William M. Silberg, Senior Fellow & Chair of CHMP Advisory Board. Bill Silberg is a strategic publishing and communications consultant
You can’t click a mouse or tap a smartphone these days without hitting the latest report on how high-speed broadband technology is on the verge of turning the health care system into the highly efficient engine of research and healing we all know it can be.
Some of this is market hype, of course, but there’s clearly real movement as well. Investors, entrepreneurs and established companies from tech firms to insurers are indeed pouring tons of money into the “mHealth” space. The smartphone medical apps market is estimated to have topped $84 million last year, and some analysts think the number of smartphone medical app users will hit a half-billion world-wide by 2015.
Hopefully, the US will have the high-speed broadband platform it needs to accommodate this potentially transformative mHealth trend. One clue will be the reception afforded President Obama’s recently detailed plan to spend almost $11 billion on a high-speed, wireless public-safety network designed to allow first responders and health professionals to transmit critical data, images and video during emergency situations. The plan, part of Obama’s efforts to make high-speed wireless available to at least 98% of Americans, also includes $3 billion for mobile Internet support of health, education and energy apps.

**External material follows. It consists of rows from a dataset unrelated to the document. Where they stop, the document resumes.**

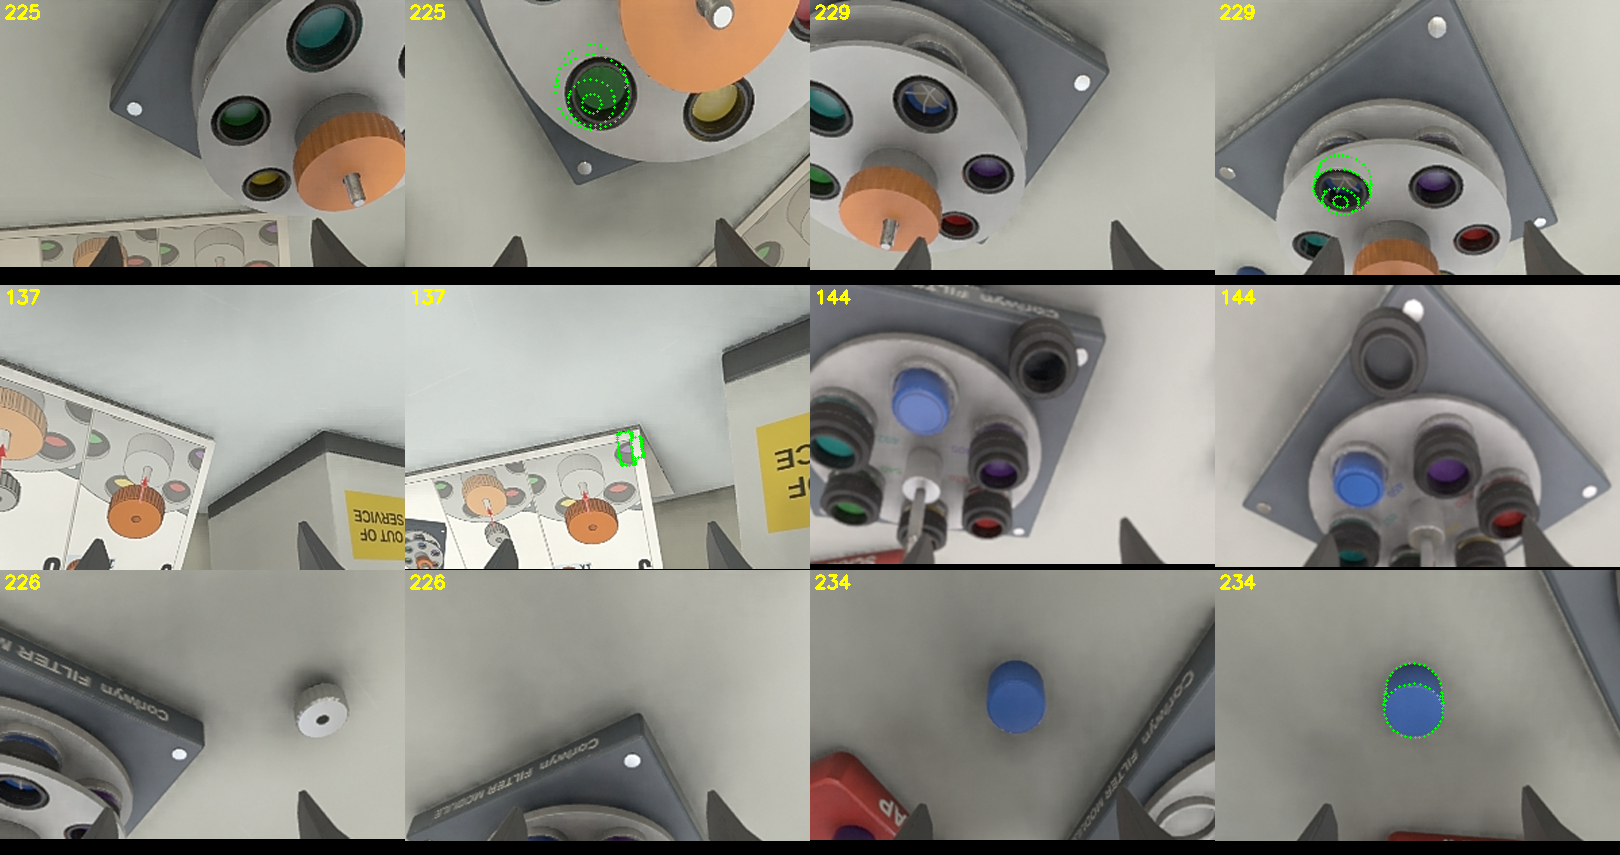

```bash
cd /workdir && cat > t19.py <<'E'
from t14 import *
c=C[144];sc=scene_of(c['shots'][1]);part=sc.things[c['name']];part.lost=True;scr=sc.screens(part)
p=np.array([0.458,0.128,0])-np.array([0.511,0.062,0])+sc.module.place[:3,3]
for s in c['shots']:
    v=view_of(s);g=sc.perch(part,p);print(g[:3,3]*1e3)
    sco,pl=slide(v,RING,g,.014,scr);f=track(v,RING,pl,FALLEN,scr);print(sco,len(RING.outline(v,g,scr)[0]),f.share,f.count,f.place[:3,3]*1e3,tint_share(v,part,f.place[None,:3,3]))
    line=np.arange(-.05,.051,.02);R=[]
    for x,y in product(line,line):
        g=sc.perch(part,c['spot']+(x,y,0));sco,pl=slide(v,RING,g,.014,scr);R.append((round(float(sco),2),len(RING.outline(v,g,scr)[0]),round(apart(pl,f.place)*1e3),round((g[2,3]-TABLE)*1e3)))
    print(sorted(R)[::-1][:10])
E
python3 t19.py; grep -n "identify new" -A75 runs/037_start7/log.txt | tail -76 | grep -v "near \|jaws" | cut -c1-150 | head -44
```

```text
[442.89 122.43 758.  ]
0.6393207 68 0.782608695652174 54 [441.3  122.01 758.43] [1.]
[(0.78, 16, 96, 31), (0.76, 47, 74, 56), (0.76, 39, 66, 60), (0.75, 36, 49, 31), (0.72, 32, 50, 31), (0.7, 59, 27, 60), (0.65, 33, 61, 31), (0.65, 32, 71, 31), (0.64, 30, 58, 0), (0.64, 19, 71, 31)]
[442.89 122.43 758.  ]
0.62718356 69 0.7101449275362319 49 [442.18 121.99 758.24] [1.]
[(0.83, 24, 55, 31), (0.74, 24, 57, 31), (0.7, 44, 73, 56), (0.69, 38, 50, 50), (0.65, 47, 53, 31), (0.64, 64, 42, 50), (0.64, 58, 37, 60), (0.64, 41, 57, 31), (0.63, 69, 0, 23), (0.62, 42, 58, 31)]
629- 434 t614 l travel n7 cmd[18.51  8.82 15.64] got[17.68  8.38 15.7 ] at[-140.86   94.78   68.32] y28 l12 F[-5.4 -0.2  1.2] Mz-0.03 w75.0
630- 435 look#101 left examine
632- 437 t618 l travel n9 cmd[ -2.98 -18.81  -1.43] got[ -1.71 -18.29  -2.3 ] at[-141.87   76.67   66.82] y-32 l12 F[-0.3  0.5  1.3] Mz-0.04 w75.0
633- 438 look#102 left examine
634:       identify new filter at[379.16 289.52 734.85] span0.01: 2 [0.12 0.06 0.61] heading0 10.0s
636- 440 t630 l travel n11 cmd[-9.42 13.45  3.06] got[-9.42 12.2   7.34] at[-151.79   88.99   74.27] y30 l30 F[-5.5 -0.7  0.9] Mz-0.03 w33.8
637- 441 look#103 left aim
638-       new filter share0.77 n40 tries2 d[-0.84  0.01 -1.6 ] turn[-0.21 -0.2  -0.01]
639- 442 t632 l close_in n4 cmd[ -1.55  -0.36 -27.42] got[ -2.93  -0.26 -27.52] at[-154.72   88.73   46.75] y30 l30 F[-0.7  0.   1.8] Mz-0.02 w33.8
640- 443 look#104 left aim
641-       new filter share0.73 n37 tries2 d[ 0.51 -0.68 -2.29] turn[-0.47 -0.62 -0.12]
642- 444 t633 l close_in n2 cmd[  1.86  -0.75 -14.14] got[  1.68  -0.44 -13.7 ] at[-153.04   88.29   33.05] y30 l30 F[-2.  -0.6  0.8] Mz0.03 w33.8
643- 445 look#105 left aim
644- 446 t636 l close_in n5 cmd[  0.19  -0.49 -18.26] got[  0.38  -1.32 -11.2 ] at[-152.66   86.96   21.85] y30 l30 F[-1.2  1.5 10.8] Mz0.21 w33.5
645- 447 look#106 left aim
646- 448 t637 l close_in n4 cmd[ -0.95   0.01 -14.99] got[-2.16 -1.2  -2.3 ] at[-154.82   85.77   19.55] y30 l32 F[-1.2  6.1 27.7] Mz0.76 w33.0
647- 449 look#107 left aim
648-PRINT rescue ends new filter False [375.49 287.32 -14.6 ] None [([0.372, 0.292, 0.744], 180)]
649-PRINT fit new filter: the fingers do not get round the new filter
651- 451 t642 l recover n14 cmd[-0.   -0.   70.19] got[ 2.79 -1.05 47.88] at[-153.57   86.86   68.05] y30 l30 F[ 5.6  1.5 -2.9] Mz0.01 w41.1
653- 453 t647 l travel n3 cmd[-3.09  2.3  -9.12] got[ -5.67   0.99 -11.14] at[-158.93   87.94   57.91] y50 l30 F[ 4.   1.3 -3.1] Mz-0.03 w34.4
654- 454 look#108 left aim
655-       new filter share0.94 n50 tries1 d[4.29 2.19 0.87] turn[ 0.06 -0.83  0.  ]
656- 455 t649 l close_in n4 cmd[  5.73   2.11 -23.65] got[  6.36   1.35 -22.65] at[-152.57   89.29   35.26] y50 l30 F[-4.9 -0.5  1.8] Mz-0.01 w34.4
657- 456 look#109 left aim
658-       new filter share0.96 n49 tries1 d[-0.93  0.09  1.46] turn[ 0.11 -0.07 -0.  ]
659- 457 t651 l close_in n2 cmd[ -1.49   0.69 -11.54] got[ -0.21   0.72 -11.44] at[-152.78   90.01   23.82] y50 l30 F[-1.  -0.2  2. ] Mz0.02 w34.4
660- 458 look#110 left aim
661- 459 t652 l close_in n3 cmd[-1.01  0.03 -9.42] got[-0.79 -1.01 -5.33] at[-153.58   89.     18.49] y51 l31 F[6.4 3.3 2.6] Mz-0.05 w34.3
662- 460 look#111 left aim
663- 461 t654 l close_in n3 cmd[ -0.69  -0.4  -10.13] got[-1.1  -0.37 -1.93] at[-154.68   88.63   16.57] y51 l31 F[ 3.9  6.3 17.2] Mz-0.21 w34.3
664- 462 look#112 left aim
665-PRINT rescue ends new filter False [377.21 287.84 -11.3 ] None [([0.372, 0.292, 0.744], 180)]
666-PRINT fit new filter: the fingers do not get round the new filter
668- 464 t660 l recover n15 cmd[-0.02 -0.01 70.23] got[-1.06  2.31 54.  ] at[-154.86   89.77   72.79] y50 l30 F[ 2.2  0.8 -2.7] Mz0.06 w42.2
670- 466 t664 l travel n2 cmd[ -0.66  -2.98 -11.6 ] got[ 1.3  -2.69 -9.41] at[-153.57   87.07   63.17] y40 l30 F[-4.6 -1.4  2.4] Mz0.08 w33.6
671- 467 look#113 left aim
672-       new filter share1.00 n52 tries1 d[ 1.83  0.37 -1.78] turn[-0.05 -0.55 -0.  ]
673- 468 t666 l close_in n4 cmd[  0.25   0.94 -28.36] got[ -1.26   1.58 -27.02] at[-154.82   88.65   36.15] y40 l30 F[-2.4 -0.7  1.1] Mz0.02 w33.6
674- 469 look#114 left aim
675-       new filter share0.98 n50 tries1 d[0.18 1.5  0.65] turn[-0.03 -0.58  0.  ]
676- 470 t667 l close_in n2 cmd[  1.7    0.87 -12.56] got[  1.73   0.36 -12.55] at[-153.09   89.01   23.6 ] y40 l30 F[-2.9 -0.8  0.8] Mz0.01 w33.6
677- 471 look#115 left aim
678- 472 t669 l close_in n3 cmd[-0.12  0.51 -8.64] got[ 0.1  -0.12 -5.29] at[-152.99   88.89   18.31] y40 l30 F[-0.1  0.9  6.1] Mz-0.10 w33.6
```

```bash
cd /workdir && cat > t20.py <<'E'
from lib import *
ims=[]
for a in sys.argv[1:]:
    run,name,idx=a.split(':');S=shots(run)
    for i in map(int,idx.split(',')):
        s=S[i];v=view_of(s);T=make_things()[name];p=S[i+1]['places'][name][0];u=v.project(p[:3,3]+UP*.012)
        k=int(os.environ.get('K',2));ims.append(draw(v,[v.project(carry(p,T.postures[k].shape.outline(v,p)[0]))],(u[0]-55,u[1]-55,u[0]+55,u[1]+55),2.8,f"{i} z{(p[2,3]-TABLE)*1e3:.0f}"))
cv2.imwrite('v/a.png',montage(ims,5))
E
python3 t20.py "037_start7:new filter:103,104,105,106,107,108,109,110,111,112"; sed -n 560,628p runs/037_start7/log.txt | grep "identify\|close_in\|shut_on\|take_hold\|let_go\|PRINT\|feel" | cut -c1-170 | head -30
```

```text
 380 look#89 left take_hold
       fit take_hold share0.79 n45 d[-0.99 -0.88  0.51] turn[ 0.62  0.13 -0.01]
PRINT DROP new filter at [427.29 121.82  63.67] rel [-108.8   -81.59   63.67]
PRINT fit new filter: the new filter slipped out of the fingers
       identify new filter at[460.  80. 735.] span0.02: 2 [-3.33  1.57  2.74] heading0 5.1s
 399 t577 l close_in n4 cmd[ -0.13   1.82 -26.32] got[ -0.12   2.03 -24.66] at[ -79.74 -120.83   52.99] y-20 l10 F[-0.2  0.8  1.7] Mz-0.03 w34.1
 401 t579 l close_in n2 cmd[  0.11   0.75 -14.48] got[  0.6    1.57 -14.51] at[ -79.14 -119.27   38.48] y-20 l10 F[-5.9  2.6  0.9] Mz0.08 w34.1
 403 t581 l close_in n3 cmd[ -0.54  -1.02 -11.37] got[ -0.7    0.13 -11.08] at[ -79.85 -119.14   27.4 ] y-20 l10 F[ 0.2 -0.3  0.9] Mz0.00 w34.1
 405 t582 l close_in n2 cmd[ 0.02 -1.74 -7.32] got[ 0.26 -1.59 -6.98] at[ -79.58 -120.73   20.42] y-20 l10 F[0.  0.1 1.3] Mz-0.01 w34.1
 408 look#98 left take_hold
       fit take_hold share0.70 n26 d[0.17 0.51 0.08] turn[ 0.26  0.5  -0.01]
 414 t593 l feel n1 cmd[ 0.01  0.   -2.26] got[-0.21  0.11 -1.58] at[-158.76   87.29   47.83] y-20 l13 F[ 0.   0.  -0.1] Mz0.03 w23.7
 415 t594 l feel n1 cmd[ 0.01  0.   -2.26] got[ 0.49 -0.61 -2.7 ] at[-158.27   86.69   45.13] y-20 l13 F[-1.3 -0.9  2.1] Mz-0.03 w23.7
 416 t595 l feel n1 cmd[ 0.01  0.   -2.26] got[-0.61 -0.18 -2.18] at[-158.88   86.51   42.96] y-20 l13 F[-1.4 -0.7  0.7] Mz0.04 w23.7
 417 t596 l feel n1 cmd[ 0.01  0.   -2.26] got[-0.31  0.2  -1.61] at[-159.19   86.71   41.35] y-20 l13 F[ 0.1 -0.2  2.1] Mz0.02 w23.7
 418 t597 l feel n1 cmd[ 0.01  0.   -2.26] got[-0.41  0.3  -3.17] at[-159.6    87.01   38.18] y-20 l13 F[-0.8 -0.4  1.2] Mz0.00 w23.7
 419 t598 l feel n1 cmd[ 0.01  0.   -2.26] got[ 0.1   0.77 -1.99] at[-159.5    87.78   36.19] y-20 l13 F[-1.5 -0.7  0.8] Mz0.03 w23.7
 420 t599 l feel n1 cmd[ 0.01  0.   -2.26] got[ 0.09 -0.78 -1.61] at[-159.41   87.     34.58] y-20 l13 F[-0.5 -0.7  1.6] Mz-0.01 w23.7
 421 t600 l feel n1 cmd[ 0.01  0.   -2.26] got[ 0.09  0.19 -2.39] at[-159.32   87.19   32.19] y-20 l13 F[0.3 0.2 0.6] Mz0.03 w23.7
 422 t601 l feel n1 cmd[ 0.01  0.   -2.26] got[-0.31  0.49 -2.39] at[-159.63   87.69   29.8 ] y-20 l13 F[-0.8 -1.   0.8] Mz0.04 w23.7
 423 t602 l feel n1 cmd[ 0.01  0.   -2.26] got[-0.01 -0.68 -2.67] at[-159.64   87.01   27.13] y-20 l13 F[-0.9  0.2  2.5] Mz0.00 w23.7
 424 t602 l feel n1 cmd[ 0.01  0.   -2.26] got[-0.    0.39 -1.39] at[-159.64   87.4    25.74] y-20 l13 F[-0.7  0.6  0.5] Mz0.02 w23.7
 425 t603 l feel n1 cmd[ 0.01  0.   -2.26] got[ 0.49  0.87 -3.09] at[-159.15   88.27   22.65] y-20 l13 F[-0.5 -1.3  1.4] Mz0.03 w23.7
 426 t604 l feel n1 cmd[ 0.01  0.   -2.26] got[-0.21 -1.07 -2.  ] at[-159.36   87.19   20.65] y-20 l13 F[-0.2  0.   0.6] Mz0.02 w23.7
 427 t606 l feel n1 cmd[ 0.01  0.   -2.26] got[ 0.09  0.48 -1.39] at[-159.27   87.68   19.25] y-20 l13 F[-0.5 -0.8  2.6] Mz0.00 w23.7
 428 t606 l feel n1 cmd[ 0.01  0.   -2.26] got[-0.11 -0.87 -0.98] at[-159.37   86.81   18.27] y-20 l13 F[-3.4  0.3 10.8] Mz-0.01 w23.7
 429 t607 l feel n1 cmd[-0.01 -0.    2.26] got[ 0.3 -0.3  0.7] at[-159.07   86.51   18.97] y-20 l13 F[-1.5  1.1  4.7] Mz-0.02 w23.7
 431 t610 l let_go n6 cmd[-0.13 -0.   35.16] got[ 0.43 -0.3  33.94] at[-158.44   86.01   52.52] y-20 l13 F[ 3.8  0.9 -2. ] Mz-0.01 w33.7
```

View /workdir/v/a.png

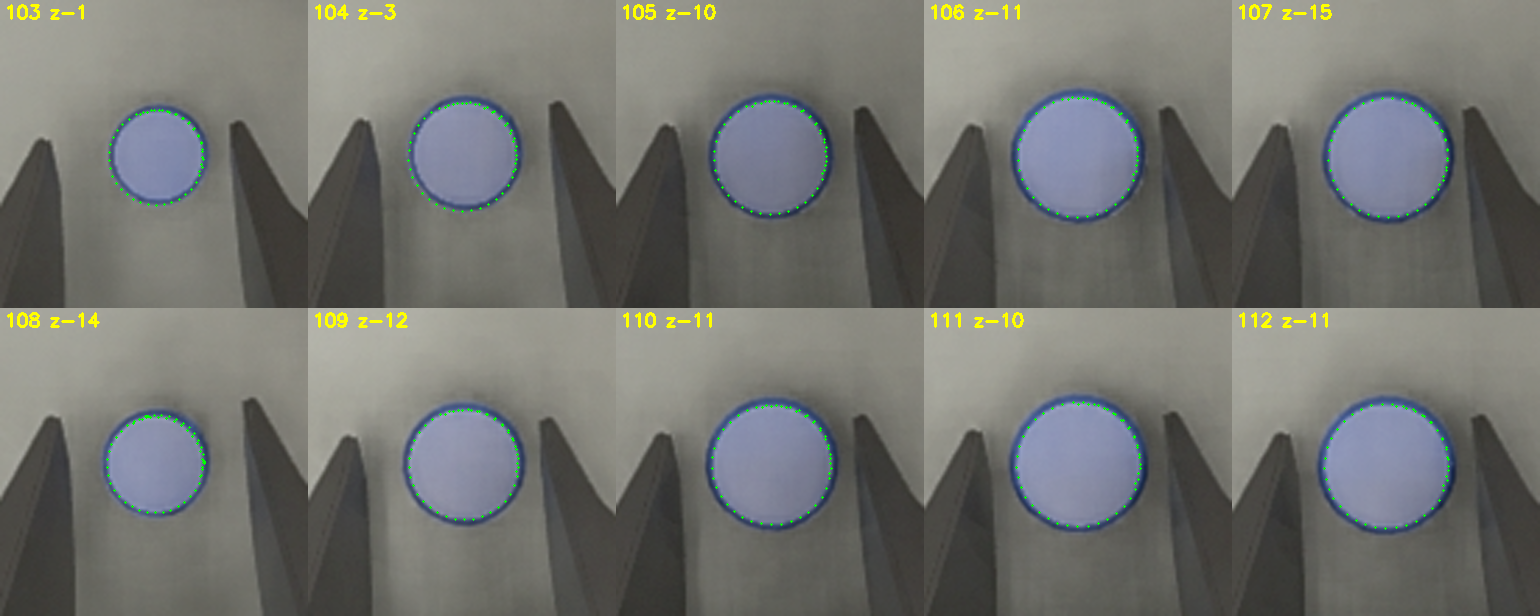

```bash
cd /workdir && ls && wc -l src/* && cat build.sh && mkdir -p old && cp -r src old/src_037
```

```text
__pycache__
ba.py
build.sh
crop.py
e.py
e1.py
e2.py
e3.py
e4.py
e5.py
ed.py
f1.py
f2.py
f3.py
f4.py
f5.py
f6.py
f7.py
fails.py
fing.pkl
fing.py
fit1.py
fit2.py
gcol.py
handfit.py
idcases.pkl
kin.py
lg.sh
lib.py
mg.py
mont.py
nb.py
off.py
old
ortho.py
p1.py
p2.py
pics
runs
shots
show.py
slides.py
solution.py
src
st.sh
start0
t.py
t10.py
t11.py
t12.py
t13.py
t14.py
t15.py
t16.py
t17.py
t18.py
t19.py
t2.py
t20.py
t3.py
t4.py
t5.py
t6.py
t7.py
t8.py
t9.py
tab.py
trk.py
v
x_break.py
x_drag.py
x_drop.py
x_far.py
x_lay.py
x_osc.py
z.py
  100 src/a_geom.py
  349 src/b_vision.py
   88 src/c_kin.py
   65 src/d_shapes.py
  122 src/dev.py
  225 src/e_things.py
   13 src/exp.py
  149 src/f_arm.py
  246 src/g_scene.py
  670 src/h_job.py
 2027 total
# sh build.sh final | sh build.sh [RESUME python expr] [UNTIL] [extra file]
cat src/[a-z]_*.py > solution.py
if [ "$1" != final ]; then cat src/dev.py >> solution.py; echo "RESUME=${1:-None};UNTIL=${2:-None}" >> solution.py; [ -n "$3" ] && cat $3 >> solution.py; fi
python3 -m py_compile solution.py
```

Obama, whose administration has put billions into efforts to speed clinician adoption of electronic medical records, hopped into the mHealth space during his State of the Union address, when he mentioned wireless patient-physician video chats. With the broadband initiative, he’s staking even more of a claim in this area, obviously part of his missive that this kind of infrastructure support is vital if the US is to “win the future” in an increasingly competitive global marketplace.
Will this initiative survive intact given the new slash-and-burn atmosphere in Washington? Well, the good news, at least as the White House tells it, is that the high-speed wireless proposal won’t cost the taxpayers anything, since the administration would raise almost $28 billion for the initiative by auctioning off a piece of the wireless spectrum now used by TV stations and government agencies. In fact, according to the White House, that would leave a nearly $10 billion federal deficit-reducing surplus.
Sounds like a winner, right? One sincerely hopes so, given the numerous examples of how first responders and health professionals routinely express frustration with the antiquated systems that must often use to get their jobs done. But it’s hardly a slam dunk. As a recent Washington Post piece notes, “the plan is ambitious and complicated and relies heavily on the participation of cautious television broadcasters who are loath to easily give up their greatest asset — spectrum.”
It’s not clear how much broadcasters would get for giving up airwaves in voluntary “incentive auctions,” the Post adds. It quotes an industry trade group as saying that broadcasters aren’t necessarily opposed to the plan; they just want more details on what they can expect in exchange for giving up what could be a highly lucrative piece of the ether just at a time when it could start to generate substantial revenue.
And lest the plan would get away without political tinkering, the Post reminds us that even as Obama was unveiling it in northern Michigan, the House Energy and Commerce Committee held a hearing on oversight of recent funding for broadband programs, which totaled more than $7 billion in grants to rural areas through the stimulus program. “Before we target any more of our scarce taxpayer dollars for broadband, it is critical to examine whether the money already being spent is having an impact, as well as how we can minimize waste, fraud and abuse,” the Post quoted committee chair Rep. Fred Upton (R-Mich.) as saying.